Latest CPI and 2026 COLA Projection for Federal Retirees (and Those Soon to be Retired)

The latest data for the 2026 COLA has been released. Here are the projections for 2026 COLAs for Social Security and the federal retirement annuity.

Projections for 2026 COLA

What will the cost of living adjustment (COLA) be in 2026?

We will know the 2026 COLA percentage until mid-October. The 2025 COLA was 2.5%. That percentage was calculated based on the Consumer Price Index for Urban Wage Earners and Clerical Workers (CPI-W). That index increased 2.59% over the previous 12 months before the 2025 COLA was announced. That increase was less than the 3.6% from 2024. This reflected a decrease in inflation has slowed down but it is still with us. This is a 3.5% increase from the third quarter of 2022. It is an increase of 3.6% over the last 12 months.

For comparison, the 2022 inflation was the highest experienced in the United States in about 40 years. This led to a 2023 COLA of 8.7%—the highest for federal retirees since 1981.

The Senior Citizens League’s latest projection for the 2026 COLA is 2.4%. That is an educated guess from an organization with a strong interest in the topic because of the impact on America’s senior citizens.

For most federal employees, the annual COLA increase is doubly important, as it impacts both the Social Security increase and the increase in the fixed annuity program for those under the FERS system.

Latest Inflation Date Reflecting May 2025 Data and How CPI-W Changed

In May, inflation Rose to 2.4%. This was in line with economic projections.

Prices excluding food and energy categories, the core measure economists track to better capture the underlying trend of inflation, went up 2.8%. This was below projections for a 2.9% increase in the May data.

For federal retirees (or those close to retirement) the Consumer Price Index for Urban Wage Earners and Clerical Workers (CPI-W) is the most important statistic in the inflation report. This index increased 2.2% over the last 12 months to an index level of 314.839. For the month, the index increased 0.2%.

The average CPI-W for the third quarter of 2024 was 308.729. This represents a 1.98% increase. In April, the month’s increase was 1.79% over the third quarter of 2024. The COLA is calculated by comparing the change in the CPI-W from year to year, based on the average of the third-quarter months of July, August, and September.
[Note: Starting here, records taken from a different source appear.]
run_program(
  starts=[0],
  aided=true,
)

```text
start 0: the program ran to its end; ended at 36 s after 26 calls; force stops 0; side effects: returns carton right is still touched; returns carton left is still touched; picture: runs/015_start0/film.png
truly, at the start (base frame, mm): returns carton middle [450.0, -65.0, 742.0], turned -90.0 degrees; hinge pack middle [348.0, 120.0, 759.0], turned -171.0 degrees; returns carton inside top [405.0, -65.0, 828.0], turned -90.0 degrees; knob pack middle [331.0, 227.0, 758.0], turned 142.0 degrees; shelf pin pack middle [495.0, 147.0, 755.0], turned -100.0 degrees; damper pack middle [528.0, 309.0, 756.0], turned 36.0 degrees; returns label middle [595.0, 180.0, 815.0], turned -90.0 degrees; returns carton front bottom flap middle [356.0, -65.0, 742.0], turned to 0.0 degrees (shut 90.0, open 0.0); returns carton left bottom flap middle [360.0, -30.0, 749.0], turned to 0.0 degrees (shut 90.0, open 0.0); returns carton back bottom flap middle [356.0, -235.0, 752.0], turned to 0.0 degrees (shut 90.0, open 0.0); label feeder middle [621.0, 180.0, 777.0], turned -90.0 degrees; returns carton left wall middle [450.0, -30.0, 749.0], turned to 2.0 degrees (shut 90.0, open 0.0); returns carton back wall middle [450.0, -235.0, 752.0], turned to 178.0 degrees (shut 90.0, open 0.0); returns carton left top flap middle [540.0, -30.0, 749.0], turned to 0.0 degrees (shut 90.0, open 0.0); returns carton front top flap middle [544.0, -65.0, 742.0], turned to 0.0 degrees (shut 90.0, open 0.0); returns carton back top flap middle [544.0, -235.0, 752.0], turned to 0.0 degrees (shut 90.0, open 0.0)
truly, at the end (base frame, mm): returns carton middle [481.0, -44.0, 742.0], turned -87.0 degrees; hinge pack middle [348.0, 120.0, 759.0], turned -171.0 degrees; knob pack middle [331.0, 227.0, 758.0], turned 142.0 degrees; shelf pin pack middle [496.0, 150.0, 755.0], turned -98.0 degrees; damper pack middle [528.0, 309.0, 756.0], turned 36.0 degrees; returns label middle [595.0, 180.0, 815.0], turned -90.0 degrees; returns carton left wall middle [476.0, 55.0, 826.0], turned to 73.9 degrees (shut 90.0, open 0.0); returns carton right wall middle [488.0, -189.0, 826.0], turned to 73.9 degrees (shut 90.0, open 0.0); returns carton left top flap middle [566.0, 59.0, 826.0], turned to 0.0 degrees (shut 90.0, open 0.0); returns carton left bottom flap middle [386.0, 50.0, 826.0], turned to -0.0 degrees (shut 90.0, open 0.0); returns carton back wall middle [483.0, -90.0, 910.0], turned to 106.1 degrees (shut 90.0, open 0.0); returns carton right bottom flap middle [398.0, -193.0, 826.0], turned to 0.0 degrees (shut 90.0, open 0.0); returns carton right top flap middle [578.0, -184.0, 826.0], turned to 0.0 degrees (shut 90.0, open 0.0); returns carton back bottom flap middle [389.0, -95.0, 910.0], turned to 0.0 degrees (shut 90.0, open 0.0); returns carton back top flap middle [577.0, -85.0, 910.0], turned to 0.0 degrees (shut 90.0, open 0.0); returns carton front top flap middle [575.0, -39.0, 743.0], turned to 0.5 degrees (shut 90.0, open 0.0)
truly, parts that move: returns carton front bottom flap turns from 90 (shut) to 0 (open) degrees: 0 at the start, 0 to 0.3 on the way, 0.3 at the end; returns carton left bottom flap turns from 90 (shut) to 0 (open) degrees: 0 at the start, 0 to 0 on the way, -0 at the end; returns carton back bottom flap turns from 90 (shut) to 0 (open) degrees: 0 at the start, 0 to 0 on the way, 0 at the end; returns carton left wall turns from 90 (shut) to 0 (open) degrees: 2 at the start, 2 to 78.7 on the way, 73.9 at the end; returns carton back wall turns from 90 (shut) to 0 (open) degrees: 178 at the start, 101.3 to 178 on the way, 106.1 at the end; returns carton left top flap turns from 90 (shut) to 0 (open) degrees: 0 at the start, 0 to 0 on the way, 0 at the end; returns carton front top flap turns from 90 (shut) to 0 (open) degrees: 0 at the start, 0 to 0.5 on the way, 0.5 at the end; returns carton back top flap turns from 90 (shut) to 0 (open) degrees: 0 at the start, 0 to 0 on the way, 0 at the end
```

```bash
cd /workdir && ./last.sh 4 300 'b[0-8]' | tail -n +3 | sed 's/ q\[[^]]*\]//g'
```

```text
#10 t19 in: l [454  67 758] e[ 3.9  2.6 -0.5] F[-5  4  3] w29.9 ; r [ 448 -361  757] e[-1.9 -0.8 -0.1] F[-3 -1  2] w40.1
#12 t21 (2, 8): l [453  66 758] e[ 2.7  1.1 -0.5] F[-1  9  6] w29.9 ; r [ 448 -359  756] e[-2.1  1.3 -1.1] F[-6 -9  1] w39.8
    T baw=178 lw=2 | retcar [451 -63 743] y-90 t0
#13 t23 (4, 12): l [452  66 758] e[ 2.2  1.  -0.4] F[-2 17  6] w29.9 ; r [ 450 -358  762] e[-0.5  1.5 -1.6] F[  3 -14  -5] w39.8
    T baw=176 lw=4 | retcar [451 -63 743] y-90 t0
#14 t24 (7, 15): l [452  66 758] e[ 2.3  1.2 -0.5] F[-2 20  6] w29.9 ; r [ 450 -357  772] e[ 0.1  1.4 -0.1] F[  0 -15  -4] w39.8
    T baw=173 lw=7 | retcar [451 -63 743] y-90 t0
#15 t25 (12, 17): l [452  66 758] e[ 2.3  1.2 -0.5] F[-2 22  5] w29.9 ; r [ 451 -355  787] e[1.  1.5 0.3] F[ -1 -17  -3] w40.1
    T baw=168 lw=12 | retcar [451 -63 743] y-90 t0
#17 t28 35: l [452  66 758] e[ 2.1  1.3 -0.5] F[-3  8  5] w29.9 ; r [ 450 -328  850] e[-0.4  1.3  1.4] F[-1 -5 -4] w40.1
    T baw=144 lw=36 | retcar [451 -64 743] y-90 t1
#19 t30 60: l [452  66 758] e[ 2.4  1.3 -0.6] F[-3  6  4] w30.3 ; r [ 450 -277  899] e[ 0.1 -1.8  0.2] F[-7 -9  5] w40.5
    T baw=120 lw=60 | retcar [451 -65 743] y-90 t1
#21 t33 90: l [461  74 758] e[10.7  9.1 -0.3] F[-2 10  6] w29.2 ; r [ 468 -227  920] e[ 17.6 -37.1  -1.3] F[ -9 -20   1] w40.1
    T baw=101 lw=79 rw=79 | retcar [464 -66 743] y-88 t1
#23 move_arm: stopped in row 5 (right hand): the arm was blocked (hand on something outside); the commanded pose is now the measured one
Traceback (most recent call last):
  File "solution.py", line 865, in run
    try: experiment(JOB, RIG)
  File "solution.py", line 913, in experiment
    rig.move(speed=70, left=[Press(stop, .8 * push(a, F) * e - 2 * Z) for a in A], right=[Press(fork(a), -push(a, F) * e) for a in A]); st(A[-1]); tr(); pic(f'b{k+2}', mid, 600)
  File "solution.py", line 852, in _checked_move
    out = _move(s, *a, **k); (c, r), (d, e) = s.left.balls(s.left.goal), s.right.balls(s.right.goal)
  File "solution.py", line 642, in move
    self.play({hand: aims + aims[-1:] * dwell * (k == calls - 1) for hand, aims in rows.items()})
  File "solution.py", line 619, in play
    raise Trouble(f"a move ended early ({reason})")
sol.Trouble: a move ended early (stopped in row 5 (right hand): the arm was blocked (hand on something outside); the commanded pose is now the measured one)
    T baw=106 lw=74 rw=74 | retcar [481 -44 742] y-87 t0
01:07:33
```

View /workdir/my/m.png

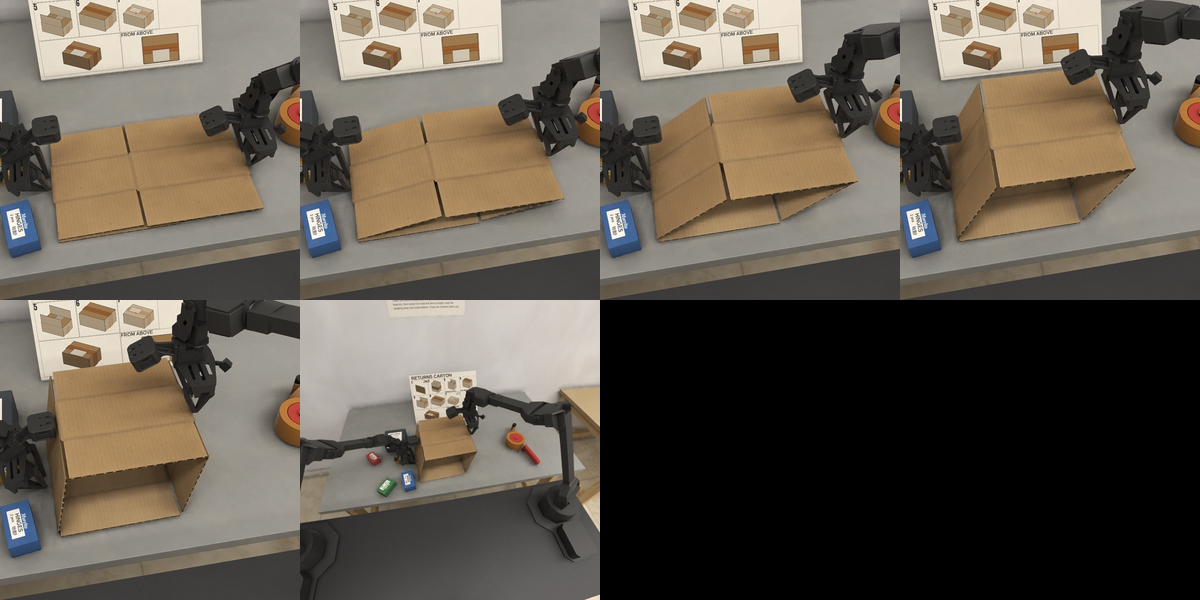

Why Latest Data is Important to FERS Retirees

Keep in mind, we will not know the final 2026 COLA until mid-October. As of today, the increase in the COLA would be less than 2%. My projection would be that the final COLA will be higher than 2%, as predicted by the Senior Citizens League.

Here is how the actual COLA is determined and why the 2% figure is important.

Calculating the COLA for FERS

  • For FERS retirees, if the increase in the CPI is 2% or less, the COLA is equal to the CPI increase.
  • If the CPI increase is more than 2% but no more than 3%, the Cost-of-Living Adjustment is 2%.
  • If the CPI increase is more than 3%, the adjustment is 1% less than the CPI increase. The new amount is rounded down to the next whole dollar. 
  • To get the full COLA, a retiree or survivor annuitant must have been in receipt of the payment for a full year.
  • If a person has not received the payment for a full year, the increase is prorated. Prorated accounts receive one-twelfth of the increase for each month they have received benefits.
  • FERS and FERS Special Cost-of-Living Adjustments are not provided until age 62, except for disability, survivor benefits, and other special provision retirements.
  • FERS disability retirees get the adjustment, except when they are receiving a disability annuity based on 60% of their high-3 average salary.
  • Also, under FERS, if you have a CSRS component, the component is subject to the CSRS COLA calculation.

In fiscal year 2022, 56% of federal annuitants received benefits under CSRS. This included 80.1% of survivor annuitants. 44% of federal annuitants received benefits under FERS. This included 19.9% of survivor annuitants. 

Why Is the COLA Different For FERS and CSRS Retirees?

Federal employees will frequently see articles bemoaning the difference in the COLA calculations between CSRS and FERS retirees. CSRS employees get a higher COLA than FERS employees do and efforts are consistently made in Congress to “correct” this differential.

Why are the calculations different?

When FERS was created in 1987, federal employees under FERS were authorized to receive benefits CSRS employees did not receive. Because of this, Congress created a system of calculating the COLA in different ways as receiving the full COLA in years when inflation ran higher was not necessary since other benefits were already in place.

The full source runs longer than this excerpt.